Jaguar Land Rover, Britain’s home car maker, has frequently been linked with sourcing batteries from a new gigafactory off the M5 motorway, and talk has emerged now from JLR owner Tata about building its own gigafactory “in Europe”. Not a customer for Britishvolt, in other words, and a partnership between the pair never even entered the rumour mill. That said, there's some irony in Tata's name now being linked with buying the Britishvolt site from the administrators. With the British-built Range Rover EV due within the next two years, it now seems certain that its batteries will come from abroad. 

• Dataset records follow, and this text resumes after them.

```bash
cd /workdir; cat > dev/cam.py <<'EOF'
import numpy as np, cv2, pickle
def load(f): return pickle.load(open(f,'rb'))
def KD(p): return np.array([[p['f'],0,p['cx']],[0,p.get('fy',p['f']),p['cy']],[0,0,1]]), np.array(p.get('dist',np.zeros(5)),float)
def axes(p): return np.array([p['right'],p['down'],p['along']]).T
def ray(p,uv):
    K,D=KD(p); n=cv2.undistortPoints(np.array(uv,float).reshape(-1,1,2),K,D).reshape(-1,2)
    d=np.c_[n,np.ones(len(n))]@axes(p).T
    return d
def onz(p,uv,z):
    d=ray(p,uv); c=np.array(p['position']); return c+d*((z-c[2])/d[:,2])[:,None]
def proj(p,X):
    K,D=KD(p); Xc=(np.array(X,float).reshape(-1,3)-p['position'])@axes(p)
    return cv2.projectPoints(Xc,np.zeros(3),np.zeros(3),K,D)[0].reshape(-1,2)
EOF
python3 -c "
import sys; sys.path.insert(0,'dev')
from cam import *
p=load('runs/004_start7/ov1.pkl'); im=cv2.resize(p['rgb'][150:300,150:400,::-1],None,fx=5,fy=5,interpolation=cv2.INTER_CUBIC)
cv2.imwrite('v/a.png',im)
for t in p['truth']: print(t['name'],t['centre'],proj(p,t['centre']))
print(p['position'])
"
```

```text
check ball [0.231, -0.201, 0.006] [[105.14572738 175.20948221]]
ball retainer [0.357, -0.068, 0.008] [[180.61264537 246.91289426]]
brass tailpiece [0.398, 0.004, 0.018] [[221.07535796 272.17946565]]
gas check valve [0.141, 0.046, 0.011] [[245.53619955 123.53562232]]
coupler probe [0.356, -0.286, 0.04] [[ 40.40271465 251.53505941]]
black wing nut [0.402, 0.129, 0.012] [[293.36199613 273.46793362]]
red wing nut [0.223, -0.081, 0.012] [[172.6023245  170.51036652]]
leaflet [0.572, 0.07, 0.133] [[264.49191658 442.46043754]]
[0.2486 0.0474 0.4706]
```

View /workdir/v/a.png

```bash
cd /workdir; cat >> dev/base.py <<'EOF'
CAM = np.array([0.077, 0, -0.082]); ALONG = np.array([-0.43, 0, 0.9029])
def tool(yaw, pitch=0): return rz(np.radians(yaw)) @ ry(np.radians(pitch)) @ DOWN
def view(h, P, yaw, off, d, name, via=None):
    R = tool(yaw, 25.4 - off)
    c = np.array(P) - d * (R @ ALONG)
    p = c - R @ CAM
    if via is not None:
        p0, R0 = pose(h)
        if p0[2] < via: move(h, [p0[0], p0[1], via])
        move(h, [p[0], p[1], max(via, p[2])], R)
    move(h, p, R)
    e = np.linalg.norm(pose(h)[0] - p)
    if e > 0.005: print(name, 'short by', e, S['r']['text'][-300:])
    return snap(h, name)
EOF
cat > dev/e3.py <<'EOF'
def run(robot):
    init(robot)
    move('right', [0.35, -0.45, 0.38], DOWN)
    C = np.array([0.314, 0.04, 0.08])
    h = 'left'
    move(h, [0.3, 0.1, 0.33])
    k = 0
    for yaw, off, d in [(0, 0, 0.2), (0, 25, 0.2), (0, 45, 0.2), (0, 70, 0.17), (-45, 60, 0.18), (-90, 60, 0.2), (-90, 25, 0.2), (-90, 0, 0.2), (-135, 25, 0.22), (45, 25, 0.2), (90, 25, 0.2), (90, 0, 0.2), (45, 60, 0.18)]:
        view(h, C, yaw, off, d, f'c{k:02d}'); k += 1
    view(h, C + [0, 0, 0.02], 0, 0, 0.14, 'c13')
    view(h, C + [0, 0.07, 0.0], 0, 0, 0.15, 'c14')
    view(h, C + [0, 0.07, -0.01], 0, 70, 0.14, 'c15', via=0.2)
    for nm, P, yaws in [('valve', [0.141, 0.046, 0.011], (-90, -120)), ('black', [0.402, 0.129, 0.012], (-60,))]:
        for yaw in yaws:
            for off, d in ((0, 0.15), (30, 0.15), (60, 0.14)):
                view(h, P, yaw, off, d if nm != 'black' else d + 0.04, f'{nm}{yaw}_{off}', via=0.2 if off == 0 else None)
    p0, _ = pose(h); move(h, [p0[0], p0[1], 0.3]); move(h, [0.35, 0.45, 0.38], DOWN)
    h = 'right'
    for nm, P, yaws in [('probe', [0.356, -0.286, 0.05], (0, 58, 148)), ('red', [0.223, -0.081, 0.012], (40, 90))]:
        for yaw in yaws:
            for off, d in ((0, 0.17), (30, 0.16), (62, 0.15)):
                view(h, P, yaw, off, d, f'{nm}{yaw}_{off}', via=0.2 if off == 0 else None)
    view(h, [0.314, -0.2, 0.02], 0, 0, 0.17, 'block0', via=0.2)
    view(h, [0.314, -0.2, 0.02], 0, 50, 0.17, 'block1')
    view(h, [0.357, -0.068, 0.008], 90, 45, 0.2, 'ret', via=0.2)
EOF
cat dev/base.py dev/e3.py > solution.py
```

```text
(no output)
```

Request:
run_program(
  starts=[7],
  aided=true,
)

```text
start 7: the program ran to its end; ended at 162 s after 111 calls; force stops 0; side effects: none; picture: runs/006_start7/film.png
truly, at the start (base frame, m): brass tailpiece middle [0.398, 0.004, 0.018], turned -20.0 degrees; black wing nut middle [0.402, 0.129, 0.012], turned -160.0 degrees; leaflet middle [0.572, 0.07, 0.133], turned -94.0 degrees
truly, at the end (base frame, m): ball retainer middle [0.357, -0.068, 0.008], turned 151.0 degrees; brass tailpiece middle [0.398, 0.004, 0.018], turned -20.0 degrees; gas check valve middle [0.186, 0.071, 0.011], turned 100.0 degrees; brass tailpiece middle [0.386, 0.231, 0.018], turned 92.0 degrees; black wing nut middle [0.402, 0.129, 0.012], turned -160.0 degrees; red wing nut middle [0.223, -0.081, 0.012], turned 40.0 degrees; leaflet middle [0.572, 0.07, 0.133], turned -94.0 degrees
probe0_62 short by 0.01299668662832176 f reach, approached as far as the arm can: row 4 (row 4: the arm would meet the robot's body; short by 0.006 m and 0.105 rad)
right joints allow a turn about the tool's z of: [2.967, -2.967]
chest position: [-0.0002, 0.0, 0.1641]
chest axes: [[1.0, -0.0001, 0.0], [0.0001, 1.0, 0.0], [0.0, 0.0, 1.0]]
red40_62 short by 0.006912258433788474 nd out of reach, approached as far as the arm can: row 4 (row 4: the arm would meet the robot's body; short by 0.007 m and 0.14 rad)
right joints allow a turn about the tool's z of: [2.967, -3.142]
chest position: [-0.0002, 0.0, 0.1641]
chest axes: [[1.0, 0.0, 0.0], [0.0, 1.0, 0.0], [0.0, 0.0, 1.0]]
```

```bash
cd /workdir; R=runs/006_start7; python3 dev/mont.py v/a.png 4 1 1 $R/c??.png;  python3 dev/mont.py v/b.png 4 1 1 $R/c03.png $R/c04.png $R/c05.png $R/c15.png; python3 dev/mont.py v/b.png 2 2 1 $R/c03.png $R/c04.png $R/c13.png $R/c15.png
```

Nissan’s vast Sunderland factory is located next to a gigafactory, Envision AESC’s – the one major bit of good gigafactory news thus far in the UK, so that’s Nissan crossed off the list of potential customers, despite it building EVs close to Britishvolt's Blyth site.

Toyota has yet to commit to its electric car manufacturing plans in the UK - if there are to be any - but it’s hard to imagine the scenario where a company of Toyota's global scale and procurement potential sources batteries for volume models from a British start-up in an increasingly isolated country for automotive manufacturing. 

Mini will not build next-generation electric cars in the UK before the facelifted Cooper in 2027/28, so too late anyway for Britishvolt's planned ramp-up in the middle of the decade. Finally, it always felt an unlikely scenario for cost-obsessed Stellantis chief Carlos Tavares to put his trust in Britishvolt for Brit-built electric van batteries in this risky launch phase.

Beyond having no customers, Britishvolt didn't seem to have any killer technology or IP on batteries that it could call its own, at least that we knew of or companies were prepared to invest in. It was a few years behind another European start-up Northvolt, which is producing batteries already - and its customers include BMW and Volkswagen. It was too late to the party.

All Britishvolt seemed to have was government backing, and a site widely regarded as the UK's best for producing batteries, given its proximity to offshore renewable energy and a deep sea port. Yet even with the backing, the costs to ramp up were simply too enormous: wages are high relative to other UK countries, energy costs remain high too and a supply chain needed to be created. With no customers providing the pot of gold at the end of the rainbow, it's that word inevitable again.

Britishvolt was due to provide the capacity for around a third of the capacity needed for making batteries in this country by 2030 with 30GWh, while Envision would pump out slightly more at 38GWh. A site in Coventry for the West Midlands Gigafactory project has planning permission and claims to have funding but as yet no government backing, without which its 60GWh capacity, twice that of Britishvolt, will not get past the planning stage. It’s hard to see that gigafactory’s route to market. 

Even the sale of the Britishvolt site from administration doesn't even mean it will go to another would-be gigafactory maker; the highest bidder could come from any industry. 

"If the government does not move to back our site, and others, the country will be left behind the rest of the world when I believe we could, and should, be world leading," said councillor Jim O’Boyle cabinet member for jobs, regeneration and climate change at Coventry City Council. “It is essential to create the right conditions to attract battery manufacturers to invest and support the large-scale industrialisation for an electrified UK in the future."

The UK has legally binding targets around reducing CO2 emissions and developing a mass manufacturing industry for electric vehicles is key to this. The cold truth right now is that the UK is not the most attractive country to be making such investments in. Until that changes, the future of car manufacturing in this country is on the clock. A proper government strategy to stop that time running out is needed, and fast.